Le monde traverse une crise exceptionnelle : initiée par la pandémie de la covid-19, elle a causé déjà plus d’un million et demi de morts (dont plus de 50 000 en France) ; elle a mobilisé dans l’urgence les services de santé, de sécurité et de logistique ; et elle a entraîné dans la plupart des pays des confinements généraux de l’ensemble des populations (hormis durant le temps de travail dans ces secteurs dits « indispensables ») au printemps 2020, puis à nouveau à l’automne, qui sont à l’origine d’une crise économique et sociale de grande ampleur. Cette crise a et aura des répercussions sur la vie en société à court, moyen et long terme, dont il est indispensable de prendre toute la mesure.

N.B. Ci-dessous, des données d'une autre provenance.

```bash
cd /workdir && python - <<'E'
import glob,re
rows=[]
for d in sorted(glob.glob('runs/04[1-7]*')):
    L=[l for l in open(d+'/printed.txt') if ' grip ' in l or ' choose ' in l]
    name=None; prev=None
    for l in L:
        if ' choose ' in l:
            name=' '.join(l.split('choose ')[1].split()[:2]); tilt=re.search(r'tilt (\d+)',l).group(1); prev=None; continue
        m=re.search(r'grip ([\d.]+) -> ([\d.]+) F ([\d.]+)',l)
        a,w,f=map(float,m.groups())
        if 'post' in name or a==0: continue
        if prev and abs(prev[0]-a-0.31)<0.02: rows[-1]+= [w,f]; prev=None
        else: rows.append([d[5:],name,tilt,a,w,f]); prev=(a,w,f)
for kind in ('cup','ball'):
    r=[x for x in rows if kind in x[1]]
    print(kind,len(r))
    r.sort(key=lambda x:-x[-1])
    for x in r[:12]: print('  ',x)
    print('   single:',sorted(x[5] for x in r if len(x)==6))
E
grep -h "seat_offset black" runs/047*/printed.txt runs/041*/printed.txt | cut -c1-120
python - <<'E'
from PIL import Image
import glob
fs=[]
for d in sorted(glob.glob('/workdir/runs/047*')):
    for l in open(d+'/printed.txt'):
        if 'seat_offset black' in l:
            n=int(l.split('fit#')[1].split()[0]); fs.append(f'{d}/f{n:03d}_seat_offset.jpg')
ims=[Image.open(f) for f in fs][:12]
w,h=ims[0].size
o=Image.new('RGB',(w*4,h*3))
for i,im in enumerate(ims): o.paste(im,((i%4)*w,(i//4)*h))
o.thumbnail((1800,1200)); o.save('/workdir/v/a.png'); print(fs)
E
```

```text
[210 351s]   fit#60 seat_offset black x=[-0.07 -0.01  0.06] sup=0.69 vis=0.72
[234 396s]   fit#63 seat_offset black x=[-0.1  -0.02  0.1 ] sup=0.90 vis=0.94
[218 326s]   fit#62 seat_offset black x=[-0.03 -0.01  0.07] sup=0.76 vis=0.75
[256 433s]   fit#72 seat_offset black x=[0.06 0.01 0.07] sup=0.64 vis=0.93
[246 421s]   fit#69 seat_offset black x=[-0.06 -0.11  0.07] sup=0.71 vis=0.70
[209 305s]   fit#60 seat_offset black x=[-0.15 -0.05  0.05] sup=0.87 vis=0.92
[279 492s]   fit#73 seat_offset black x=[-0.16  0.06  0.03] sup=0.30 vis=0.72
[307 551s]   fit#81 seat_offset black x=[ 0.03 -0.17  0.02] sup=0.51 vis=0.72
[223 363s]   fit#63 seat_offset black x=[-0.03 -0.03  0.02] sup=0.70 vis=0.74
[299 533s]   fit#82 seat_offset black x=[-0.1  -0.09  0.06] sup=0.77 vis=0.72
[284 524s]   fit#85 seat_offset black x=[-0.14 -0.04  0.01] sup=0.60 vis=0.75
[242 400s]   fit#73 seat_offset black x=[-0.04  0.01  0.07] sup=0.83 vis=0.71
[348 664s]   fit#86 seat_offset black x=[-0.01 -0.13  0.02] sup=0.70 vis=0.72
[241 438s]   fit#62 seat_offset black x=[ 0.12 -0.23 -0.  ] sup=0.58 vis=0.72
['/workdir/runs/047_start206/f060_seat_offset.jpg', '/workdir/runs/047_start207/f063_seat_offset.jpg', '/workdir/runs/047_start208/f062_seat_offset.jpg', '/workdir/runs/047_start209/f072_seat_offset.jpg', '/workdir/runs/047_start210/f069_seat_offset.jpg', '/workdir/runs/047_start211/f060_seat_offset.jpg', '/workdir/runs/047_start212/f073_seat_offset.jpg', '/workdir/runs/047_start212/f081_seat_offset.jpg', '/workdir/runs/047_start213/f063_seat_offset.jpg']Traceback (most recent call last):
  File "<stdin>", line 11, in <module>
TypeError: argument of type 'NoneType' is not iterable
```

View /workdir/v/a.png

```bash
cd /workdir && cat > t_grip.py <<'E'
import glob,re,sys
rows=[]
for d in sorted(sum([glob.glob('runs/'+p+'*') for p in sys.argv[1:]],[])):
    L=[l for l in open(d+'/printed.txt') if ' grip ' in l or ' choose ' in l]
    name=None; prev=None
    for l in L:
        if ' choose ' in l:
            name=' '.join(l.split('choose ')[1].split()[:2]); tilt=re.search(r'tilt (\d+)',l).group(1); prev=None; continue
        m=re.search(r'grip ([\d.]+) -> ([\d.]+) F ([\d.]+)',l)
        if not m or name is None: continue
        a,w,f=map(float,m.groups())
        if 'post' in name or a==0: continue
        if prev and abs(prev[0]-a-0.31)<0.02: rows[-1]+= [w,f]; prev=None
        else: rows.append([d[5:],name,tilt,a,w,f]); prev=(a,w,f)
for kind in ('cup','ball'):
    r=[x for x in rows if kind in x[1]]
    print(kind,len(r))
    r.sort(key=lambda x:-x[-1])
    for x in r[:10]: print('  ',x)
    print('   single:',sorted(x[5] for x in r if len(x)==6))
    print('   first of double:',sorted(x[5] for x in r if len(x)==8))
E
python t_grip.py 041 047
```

Au-delà des nombreuses victimes de la pandémie, ce sont potentiellement tou.tes les citoyen.nes qui ont pu être affecté.es dans leur vie quotidienne, et risquent de l’être encore durablement, par les conséquences économiques et sociales de la crise sanitaire et des confinements successifs de la population. Tout le monde a été confiné (exceptés certaines professions particulières), mais sûrement pas de la même façon : le confinement a révélé non seulement des inégalités face à la maladie, aux liens sociaux, mais aussi face au logement et au travail. De la même façon, les privations de liberté (et en particulier des libertés de circulation et de réunion) pendant le confinement ne se sont pas imposées à tou.tes de la même façon. La crise a donc des effets différents selon le genre, l’âge et les ressources socio-économiques des individus et des ménages. A-t-elle seulement mis au jour les inégalités sociales qui existaient déjà en temps ordinaires ? Les a-t-elle aggravées ? En introduit de nouvelles ? S’agissant des relations sociales, lesquelles se sont renforcées ? affaiblies ? dégradées ? Comment la solitude ou bien au contraire la cohabitation en confinement sont-elles été vécues ?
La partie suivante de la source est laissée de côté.